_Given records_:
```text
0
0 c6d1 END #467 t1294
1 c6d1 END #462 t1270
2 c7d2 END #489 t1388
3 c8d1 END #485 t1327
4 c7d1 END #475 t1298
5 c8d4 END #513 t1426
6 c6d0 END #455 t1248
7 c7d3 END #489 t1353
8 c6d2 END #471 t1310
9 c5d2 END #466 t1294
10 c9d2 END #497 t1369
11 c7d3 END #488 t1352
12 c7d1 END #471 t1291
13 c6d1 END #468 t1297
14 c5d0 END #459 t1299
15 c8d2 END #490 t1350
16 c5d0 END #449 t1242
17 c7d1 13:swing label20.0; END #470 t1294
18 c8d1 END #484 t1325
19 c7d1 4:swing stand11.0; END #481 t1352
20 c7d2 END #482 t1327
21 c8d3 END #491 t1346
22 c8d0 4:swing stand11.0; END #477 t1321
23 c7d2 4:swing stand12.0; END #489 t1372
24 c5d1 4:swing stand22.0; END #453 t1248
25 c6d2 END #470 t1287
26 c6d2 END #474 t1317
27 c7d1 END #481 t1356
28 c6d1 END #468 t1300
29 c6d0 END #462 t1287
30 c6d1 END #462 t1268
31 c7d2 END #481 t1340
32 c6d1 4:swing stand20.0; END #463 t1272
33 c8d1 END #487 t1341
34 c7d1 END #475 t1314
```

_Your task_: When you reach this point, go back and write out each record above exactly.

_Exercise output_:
```text
0
0 c6d1 END #467 t1294
1 c6d1 END #462 t1270
2 c7d2 END #489 t1388
3 c8d1 END #485 t1327
4 c7d1 END #475 t1298
5 c8d4 END #513 t1426
6 c6d0 END #455 t1248
7 c7d3 END #489 t1353
8 c6d2 END #471 t1310
9 c5d2 END #466 t1294
10 c9d2 END #497 t1369
11 c7d3 END #488 t1352
12 c7d1 END #471 t1291
13 c6d1 END #468 t1297
14 c5d0 END #459 t1299
15 c8d2 END #490 t1350
16 c5d0 END #449 t1242
17 c7d1 13:swing label20.0; END #470 t1294
18 c8d1 END #484 t1325
19 c7d1 4:swing stand11.0; END #481 t1352
20 c7d2 END #482 t1327
21 c8d3 END #491 t1346
22 c8d0 4:swing stand11.0; END #477 t1321
23 c7d2 4:swing stand12.0; END #489 t1372
24 c5d1 4:swing stand22.0; END #453 t1248
25 c6d2 END #470 t1287
26 c6d2 END #474 t1317
27 c7d1 END #481 t1356
28 c6d1 END #468 t1300
29 c6d0 END #462 t1287
30 c6d1 END #462 t1268
31 c7d2 END #481 t1340
32 c6d1 4:swing stand20.0; END #463 t1272
33 c8d1 END #487 t1341
34 c7d1 END #475 t1314
```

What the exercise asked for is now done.